1. Biometric Technology: The End of the Paper Journey
No single technology is reshaping the airport experience more profoundly than biometrics. Facial recognition, fingerprint scanning, and iris detection are replacing the traditional passport-and-boarding-pass shuffle at nearly every touchpoint — from check-in and bag drop to security, lounge access, and gate boarding. According to the Coherent Market Insights Airport Biometric Service Market Report, the global airport biometric market is valued at $144.87 billion in 2026 and is forecast to reach $312.34 billion by 2033.

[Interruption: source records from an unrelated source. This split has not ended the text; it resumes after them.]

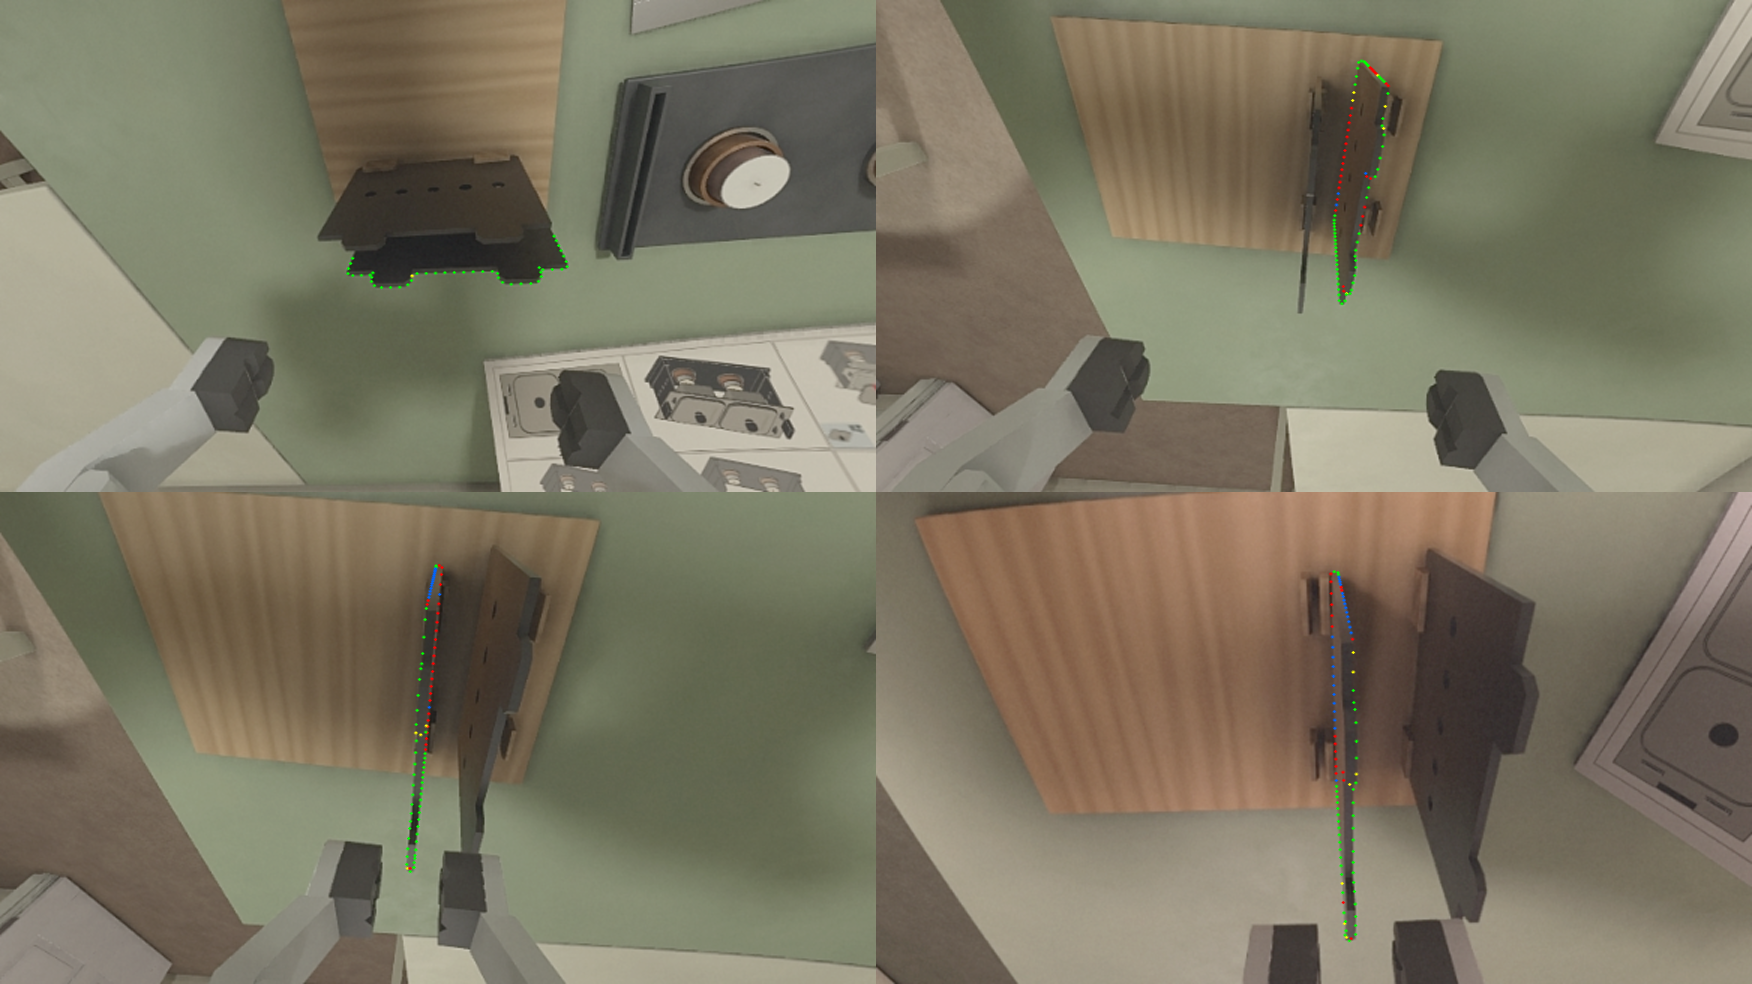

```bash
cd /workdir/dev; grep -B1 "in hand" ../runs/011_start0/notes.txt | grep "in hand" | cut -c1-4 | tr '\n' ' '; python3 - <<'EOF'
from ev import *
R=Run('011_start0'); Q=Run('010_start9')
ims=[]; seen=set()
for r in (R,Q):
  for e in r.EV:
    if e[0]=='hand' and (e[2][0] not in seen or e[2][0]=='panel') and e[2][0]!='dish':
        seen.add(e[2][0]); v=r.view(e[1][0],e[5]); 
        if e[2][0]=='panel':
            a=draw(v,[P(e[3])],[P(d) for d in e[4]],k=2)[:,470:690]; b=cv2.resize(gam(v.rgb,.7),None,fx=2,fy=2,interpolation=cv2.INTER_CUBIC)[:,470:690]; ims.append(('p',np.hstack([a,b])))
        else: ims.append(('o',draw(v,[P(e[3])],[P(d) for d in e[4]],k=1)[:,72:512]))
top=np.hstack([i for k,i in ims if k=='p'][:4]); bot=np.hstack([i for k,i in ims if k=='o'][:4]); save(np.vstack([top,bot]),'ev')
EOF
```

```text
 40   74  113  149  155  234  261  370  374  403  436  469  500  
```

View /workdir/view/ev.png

The numbers illustrate the scale of adoption. Facial recognition accounts for the largest single biometric modality at airports in 2026, commanding an estimated 45.4% market share — driven by its non-intrusive nature and speed. Automated biometric e-gates can process a passenger in just 10 to 15 seconds, compared to the 45 to 90 seconds required for a manual passport inspection. For a hub handling 50 million passengers annually, this difference translates to millions of staff-hours recovered and billions of dollars in economic productivity.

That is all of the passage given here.